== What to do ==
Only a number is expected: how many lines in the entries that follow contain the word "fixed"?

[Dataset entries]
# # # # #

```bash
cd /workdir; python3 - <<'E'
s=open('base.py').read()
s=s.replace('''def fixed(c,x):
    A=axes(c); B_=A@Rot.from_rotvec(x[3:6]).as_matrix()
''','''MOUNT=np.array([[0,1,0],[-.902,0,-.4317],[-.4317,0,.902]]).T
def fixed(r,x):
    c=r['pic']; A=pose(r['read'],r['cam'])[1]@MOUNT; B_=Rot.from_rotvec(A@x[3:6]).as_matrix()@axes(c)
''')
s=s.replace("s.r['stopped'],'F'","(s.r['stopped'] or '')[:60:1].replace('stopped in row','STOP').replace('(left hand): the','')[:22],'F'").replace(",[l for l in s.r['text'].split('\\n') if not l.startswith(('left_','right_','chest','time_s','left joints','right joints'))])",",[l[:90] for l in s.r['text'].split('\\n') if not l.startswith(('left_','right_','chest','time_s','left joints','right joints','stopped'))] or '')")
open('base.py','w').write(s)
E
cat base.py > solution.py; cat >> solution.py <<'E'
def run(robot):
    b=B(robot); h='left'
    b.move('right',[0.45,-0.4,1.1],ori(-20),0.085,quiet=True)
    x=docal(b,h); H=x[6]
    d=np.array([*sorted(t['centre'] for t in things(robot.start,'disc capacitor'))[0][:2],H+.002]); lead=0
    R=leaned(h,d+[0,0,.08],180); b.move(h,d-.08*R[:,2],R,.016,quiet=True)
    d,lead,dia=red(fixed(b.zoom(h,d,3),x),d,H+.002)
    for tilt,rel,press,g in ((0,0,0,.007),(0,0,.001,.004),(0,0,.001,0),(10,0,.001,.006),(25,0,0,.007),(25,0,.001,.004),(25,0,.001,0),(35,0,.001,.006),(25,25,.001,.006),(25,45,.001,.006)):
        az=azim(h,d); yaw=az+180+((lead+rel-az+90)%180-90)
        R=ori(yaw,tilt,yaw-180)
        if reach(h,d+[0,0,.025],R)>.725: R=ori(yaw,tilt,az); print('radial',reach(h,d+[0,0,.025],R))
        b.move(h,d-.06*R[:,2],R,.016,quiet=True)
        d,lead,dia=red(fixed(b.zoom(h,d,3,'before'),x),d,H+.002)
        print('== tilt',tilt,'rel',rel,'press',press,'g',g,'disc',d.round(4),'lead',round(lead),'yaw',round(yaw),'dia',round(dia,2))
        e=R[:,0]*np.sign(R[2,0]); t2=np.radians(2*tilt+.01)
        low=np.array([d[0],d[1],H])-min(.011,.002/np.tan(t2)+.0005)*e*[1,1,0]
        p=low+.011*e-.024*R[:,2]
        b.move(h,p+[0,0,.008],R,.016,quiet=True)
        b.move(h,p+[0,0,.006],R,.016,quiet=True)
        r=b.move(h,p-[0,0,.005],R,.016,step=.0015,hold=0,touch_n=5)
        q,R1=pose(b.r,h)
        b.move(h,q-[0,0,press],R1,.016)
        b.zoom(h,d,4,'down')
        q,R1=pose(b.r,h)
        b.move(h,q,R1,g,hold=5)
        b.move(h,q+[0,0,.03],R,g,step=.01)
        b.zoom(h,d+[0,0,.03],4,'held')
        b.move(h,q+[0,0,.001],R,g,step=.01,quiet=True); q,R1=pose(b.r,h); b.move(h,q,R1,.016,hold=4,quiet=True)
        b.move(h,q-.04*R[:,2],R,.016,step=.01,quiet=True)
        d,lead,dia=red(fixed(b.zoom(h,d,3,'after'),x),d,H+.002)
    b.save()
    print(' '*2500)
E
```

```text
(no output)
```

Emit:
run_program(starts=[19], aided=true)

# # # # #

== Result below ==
5